Link Search Menu Expand Document

Bootstrap and Configuration

Wonolog (since v2) bootstraps itself. As soon as it is required in a project using Composer, even without any configuration, it starts working right away using its default settings.

Nevertheless, most of the time, some configuration is needed. MU plugins are the place where configuration goes.


Table of contents


The setup hook

Wonolog configuration is done by adding a callback to the wonolog.setup hook. That hook passes an instance of Inpsyde\Wonolog\Configurator that is the gateway to all the possible Wonolog configuration.

For example:

add_action(
    'wonolog.setup',
    function (Inpsyde\Wonolog\Configurator $config) {
        $config->doNotLogPhpErrors();
    }
);

This approach favor Wonolog configuration from different MU plugins (or early-loaded Composer packages) and thus favor re-usable packages that configure various aspects of Wonolog.

Wonolog writes logs

As soon as it is required in a project using Composer, even without any configuration at all, Wonolog starts working right away using its default settings. It means that Wonolog not only provides abstractions and APIs for plugins/themes/packages to log their stuff but also writes logs for WordPress core “events”.

The “What is logged by default” chapter explains which those “events” exactly are.

Monolog

Anyway, to write logs, Wonolog needs a PSR-3 implementation, not just abstraction, and it uses Monolog, the most popular PSR-3 implementation.

In Monolog, log records are written using “handlers”. Each handler is free to do anything with a log entry, and multiple handlers might process each log entry.

The nice thing about Monolog is that there are dozens of ready-made handlers that, for example, write log to files, Syslog, databases, send emails or alerts, connect to logging services, and so on.

Default handler

When Wonolog is used without any configuration, because it needs to instantiate a Monolog handler to write the log records it collects from WordPress core, it instantiates a custom handler that writes log records to file, and auto-tune its configuration to work well in WordPress context.
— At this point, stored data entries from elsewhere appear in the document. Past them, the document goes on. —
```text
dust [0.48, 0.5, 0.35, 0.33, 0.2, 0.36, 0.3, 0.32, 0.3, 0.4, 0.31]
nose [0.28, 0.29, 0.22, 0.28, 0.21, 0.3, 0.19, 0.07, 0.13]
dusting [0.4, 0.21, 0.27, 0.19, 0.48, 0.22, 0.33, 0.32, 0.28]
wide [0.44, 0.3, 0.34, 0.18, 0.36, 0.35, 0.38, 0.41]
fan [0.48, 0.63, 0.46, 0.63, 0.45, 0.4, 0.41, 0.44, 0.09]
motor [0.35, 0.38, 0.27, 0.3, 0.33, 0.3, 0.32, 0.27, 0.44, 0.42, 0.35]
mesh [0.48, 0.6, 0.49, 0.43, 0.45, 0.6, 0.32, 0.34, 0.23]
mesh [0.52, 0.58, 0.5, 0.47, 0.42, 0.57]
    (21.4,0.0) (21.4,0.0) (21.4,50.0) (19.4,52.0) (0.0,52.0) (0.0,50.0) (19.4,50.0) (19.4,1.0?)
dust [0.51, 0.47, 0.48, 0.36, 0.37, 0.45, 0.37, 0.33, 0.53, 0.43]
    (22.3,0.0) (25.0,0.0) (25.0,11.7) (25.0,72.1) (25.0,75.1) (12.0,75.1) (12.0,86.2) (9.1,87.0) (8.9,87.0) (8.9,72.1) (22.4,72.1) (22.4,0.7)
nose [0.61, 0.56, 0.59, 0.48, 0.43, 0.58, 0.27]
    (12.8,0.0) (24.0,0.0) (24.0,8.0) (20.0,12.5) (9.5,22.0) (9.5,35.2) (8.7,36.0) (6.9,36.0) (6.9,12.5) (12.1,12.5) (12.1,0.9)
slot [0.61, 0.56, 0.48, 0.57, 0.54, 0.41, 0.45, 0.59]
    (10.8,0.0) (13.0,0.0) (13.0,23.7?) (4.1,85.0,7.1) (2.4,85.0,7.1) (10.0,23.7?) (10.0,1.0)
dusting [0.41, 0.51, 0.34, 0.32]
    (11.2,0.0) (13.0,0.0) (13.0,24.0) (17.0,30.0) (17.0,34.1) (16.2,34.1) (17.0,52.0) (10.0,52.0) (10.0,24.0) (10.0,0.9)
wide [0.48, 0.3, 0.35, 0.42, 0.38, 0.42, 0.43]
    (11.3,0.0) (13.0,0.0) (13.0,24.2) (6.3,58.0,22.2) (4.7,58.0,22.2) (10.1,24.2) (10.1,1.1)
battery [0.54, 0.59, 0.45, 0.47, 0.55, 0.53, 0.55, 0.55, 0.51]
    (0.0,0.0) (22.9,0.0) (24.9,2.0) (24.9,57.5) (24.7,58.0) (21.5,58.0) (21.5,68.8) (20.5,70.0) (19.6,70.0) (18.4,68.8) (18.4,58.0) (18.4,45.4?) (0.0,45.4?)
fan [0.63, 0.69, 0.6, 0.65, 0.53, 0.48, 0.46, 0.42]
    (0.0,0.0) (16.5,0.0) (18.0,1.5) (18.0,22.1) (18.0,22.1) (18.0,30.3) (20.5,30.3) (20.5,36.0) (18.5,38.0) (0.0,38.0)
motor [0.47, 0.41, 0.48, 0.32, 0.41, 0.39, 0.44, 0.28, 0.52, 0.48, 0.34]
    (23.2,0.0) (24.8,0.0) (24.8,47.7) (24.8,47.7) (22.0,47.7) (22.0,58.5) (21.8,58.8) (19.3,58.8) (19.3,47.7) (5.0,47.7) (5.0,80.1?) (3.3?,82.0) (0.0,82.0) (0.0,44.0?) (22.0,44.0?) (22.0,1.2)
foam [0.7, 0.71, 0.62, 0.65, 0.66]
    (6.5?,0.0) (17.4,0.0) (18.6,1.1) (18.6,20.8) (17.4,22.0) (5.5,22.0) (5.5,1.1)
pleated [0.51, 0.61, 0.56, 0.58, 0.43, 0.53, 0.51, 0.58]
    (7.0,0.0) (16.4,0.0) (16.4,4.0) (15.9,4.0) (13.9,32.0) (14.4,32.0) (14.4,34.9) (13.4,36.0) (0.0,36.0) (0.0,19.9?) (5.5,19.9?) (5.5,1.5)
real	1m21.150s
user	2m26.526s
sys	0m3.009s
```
The chapter “Log records handlers” have a detailed explanation on how the Wonolog default handler works.

Disabling Wonolog

Considering Wonolog starts logging as soon as it is required, it might be desired to disable it completely, for example in some environments.

To do that programmatically, Wonolog offers 3 ways:

  • WONOLOG_DISABLE environment variable
  • WONOLOG_DISABLE constant
  • the wonolog.disable filter

The list above is in order of evaluation: the value of the constant might override the value of the environment variable and the filter can be used to override the other two.